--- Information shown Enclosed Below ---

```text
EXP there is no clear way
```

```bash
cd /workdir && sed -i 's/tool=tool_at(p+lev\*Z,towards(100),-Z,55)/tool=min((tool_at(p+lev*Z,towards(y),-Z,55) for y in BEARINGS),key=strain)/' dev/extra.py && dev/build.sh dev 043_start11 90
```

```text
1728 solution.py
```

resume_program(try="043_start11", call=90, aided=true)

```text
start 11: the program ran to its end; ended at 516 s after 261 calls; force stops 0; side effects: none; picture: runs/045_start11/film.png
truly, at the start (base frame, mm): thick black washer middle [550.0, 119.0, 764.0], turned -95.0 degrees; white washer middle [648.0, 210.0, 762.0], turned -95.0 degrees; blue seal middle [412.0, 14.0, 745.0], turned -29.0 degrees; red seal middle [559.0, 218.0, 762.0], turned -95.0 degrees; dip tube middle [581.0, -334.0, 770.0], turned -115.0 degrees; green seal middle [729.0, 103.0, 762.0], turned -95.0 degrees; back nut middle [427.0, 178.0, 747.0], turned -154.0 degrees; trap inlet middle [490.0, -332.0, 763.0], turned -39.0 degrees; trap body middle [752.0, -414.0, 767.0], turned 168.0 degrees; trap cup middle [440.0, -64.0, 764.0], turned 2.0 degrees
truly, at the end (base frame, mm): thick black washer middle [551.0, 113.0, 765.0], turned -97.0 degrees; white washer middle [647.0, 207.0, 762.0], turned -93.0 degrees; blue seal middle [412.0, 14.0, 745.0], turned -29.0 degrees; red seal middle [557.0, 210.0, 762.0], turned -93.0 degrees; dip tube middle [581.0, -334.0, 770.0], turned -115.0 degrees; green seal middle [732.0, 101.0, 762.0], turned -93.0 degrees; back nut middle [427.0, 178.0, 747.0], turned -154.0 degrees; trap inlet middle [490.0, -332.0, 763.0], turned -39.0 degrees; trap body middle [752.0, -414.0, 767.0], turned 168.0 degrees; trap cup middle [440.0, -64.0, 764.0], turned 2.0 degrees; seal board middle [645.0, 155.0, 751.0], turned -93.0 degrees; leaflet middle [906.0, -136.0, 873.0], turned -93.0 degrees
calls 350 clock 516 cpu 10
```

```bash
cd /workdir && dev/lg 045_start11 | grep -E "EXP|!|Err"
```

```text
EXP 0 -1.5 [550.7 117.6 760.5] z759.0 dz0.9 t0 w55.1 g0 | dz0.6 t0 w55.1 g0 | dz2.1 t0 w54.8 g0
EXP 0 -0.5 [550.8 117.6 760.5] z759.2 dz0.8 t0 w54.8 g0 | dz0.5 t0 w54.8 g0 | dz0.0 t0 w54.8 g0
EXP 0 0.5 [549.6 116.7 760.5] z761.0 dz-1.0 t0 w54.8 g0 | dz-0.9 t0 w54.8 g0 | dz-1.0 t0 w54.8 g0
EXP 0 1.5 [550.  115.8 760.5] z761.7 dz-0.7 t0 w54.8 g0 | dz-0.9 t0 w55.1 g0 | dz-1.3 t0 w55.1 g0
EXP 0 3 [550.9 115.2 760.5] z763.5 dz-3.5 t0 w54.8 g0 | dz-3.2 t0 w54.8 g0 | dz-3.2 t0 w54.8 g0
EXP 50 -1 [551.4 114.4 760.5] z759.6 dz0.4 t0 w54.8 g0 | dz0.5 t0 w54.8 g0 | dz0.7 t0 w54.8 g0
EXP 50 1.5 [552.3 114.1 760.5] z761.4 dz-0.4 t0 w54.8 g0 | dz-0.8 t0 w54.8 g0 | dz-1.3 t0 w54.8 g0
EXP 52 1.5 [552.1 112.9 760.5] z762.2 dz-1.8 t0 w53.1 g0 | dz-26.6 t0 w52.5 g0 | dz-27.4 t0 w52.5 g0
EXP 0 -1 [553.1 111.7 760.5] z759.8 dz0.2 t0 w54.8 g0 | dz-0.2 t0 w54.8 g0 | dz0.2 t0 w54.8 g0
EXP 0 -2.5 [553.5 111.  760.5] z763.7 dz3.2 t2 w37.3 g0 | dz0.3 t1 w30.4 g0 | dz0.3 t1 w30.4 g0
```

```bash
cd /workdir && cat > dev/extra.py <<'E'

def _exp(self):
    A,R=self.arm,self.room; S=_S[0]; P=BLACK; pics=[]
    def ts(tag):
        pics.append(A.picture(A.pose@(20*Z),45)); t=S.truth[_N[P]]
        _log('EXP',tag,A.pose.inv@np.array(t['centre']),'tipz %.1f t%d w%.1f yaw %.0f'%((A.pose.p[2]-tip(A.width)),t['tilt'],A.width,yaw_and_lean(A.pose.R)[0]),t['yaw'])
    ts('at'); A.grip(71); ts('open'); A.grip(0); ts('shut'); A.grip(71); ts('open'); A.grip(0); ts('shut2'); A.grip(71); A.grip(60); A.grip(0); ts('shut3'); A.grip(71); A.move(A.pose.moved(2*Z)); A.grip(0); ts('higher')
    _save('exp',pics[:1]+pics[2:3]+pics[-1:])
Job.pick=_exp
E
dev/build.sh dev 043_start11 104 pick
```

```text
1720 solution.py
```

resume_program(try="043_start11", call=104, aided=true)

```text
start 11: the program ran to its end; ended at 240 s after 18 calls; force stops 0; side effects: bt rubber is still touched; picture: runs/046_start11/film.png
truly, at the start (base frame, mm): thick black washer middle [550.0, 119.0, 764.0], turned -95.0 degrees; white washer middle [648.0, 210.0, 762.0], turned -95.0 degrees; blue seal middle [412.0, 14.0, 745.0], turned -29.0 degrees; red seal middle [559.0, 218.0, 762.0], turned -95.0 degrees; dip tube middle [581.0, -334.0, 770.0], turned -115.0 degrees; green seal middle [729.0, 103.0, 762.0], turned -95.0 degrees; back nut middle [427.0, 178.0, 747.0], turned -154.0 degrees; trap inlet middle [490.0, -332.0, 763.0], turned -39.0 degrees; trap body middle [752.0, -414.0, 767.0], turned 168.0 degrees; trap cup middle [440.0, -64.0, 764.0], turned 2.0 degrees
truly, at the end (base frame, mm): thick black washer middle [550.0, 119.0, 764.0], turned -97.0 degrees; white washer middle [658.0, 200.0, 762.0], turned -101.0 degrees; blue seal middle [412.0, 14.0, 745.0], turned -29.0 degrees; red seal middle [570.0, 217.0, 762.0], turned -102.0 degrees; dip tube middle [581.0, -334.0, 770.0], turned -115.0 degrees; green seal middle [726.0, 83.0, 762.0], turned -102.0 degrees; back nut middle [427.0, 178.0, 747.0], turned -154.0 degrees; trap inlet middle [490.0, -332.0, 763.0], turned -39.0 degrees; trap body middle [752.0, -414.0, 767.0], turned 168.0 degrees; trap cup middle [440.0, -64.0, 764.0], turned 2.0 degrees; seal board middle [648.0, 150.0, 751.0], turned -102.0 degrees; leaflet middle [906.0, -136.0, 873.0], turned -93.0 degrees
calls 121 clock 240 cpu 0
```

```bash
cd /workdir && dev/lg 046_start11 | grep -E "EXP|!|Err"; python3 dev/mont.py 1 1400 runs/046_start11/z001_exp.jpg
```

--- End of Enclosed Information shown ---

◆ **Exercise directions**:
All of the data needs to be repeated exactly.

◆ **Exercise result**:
```text
EXP there is no clear way
```

```bash
cd /workdir && sed -i 's/tool=tool_at(p+lev\*Z,towards(100),-Z,55)/tool=min((tool_at(p+lev*Z,towards(y),-Z,55) for y in BEARINGS),key=strain)/' dev/extra.py && dev/build.sh dev 043_start11 90
```

```text
1728 solution.py
```

resume_program(try="043_start11", call=90, aided=true)

```text
start 11: the program ran to its end; ended at 516 s after 261 calls; force stops 0; side effects: none; picture: runs/045_start11/film.png
truly, at the start (base frame, mm): thick black washer middle [550.0, 119.0, 764.0], turned -95.0 degrees; white washer middle [648.0, 210.0, 762.0], turned -95.0 degrees; blue seal middle [412.0, 14.0, 745.0], turned -29.0 degrees; red seal middle [559.0, 218.0, 762.0], turned -95.0 degrees; dip tube middle [581.0, -334.0, 770.0], turned -115.0 degrees; green seal middle [729.0, 103.0, 762.0], turned -95.0 degrees; back nut middle [427.0, 178.0, 747.0], turned -154.0 degrees; trap inlet middle [490.0, -332.0, 763.0], turned -39.0 degrees; trap body middle [752.0, -414.0, 767.0], turned 168.0 degrees; trap cup middle [440.0, -64.0, 764.0], turned 2.0 degrees
truly, at the end (base frame, mm): thick black washer middle [551.0, 113.0, 765.0], turned -97.0 degrees; white washer middle [647.0, 207.0, 762.0], turned -93.0 degrees; blue seal middle [412.0, 14.0, 745.0], turned -29.0 degrees; red seal middle [557.0, 210.0, 762.0], turned -93.0 degrees; dip tube middle [581.0, -334.0, 770.0], turned -115.0 degrees; green seal middle [732.0, 101.0, 762.0], turned -93.0 degrees; back nut middle [427.0, 178.0, 747.0], turned -154.0 degrees; trap inlet middle [490.0, -332.0, 763.0], turned -39.0 degrees; trap body middle [752.0, -414.0, 767.0], turned 168.0 degrees; trap cup middle [440.0, -64.0, 764.0], turned 2.0 degrees; seal board middle [645.0, 155.0, 751.0], turned -93.0 degrees; leaflet middle [906.0, -136.0, 873.0], turned -93.0 degrees
calls 350 clock 516 cpu 10
```

```bash
cd /workdir && dev/lg 045_start11 | grep -E "EXP|!|Err"
```

```text
EXP 0 -1.5 [550.7 117.6 760.5] z759.0 dz0.9 t0 w55.1 g0 | dz0.6 t0 w55.1 g0 | dz2.1 t0 w54.8 g0
EXP 0 -0.5 [550.8 117.6 760.5] z759.2 dz0.8 t0 w54.8 g0 | dz0.5 t0 w54.8 g0 | dz0.0 t0 w54.8 g0
EXP 0 0.5 [549.6 116.7 760.5] z761.0 dz-1.0 t0 w54.8 g0 | dz-0.9 t0 w54.8 g0 | dz-1.0 t0 w54.8 g0
EXP 0 1.5 [550.  115.8 760.5] z761.7 dz-0.7 t0 w54.8 g0 | dz-0.9 t0 w55.1 g0 | dz-1.3 t0 w55.1 g0
EXP 0 3 [550.9 115.2 760.5] z763.5 dz-3.5 t0 w54.8 g0 | dz-3.2 t0 w54.8 g0 | dz-3.2 t0 w54.8 g0
EXP 50 -1 [551.4 114.4 760.5] z759.6 dz0.4 t0 w54.8 g0 | dz0.5 t0 w54.8 g0 | dz0.7 t0 w54.8 g0
EXP 50 1.5 [552.3 114.1 760.5] z761.4 dz-0.4 t0 w54.8 g0 | dz-0.8 t0 w54.8 g0 | dz-1.3 t0 w54.8 g0
EXP 52 1.5 [552.1 112.9 760.5] z762.2 dz-1.8 t0 w53.1 g0 | dz-26.6 t0 w52.5 g0 | dz-27.4 t0 w52.5 g0
EXP 0 -1 [553.1 111.7 760.5] z759.8 dz0.2 t0 w54.8 g0 | dz-0.2 t0 w54.8 g0 | dz0.2 t0 w54.8 g0
EXP 0 -2.5 [553.5 111.  760.5] z763.7 dz3.2 t2 w37.3 g0 | dz0.3 t1 w30.4 g0 | dz0.3 t1 w30.4 g0
```

```bash
cd /workdir && cat > dev/extra.py <<'E'

def _exp(self):
    A,R=self.arm,self.room; S=_S[0]; P=BLACK; pics=[]
    def ts(tag):
        pics.append(A.picture(A.pose@(20*Z),45)); t=S.truth[_N[P]]
        _log('EXP',tag,A.pose.inv@np.array(t['centre']),'tipz %.1f t%d w%.1f yaw %.0f'%((A.pose.p[2]-tip(A.width)),t['tilt'],A.width,yaw_and_lean(A.pose.R)[0]),t['yaw'])
    ts('at'); A.grip(71); ts('open'); A.grip(0); ts('shut'); A.grip(71); ts('open'); A.grip(0); ts('shut2'); A.grip(71); A.grip(60); A.grip(0); ts('shut3'); A.grip(71); A.move(A.pose.moved(2*Z)); A.grip(0); ts('higher')
    _save('exp',pics[:1]+pics[2:3]+pics[-1:])
Job.pick=_exp
E
dev/build.sh dev 043_start11 104 pick
```

```text
1720 solution.py
```

resume_program(try="043_start11", call=104, aided=true)

```text
start 11: the program ran to its end; ended at 240 s after 18 calls; force stops 0; side effects: bt rubber is still touched; picture: runs/046_start11/film.png
truly, at the start (base frame, mm): thick black washer middle [550.0, 119.0, 764.0], turned -95.0 degrees; white washer middle [648.0, 210.0, 762.0], turned -95.0 degrees; blue seal middle [412.0, 14.0, 745.0], turned -29.0 degrees; red seal middle [559.0, 218.0, 762.0], turned -95.0 degrees; dip tube middle [581.0, -334.0, 770.0], turned -115.0 degrees; green seal middle [729.0, 103.0, 762.0], turned -95.0 degrees; back nut middle [427.0, 178.0, 747.0], turned -154.0 degrees; trap inlet middle [490.0, -332.0, 763.0], turned -39.0 degrees; trap body middle [752.0, -414.0, 767.0], turned 168.0 degrees; trap cup middle [440.0, -64.0, 764.0], turned 2.0 degrees
truly, at the end (base frame, mm): thick black washer middle [550.0, 119.0, 764.0], turned -97.0 degrees; white washer middle [658.0, 200.0, 762.0], turned -101.0 degrees; blue seal middle [412.0, 14.0, 745.0], turned -29.0 degrees; red seal middle [570.0, 217.0, 762.0], turned -102.0 degrees; dip tube middle [581.0, -334.0, 770.0], turned -115.0 degrees; green seal middle [726.0, 83.0, 762.0], turned -102.0 degrees; back nut middle [427.0, 178.0, 747.0], turned -154.0 degrees; trap inlet middle [490.0, -332.0, 763.0], turned -39.0 degrees; trap body middle [752.0, -414.0, 767.0], turned 168.0 degrees; trap cup middle [440.0, -64.0, 764.0], turned 2.0 degrees; seal board middle [648.0, 150.0, 751.0], turned -102.0 degrees; leaflet middle [906.0, -136.0, 873.0], turned -93.0 degrees
calls 121 clock 240 cpu 0
```

```bash
cd /workdir && dev/lg 046_start11 | grep -E "EXP|!|Err"; python3 dev/mont.py 1 1400 runs/046_start11/z001_exp.jpg
```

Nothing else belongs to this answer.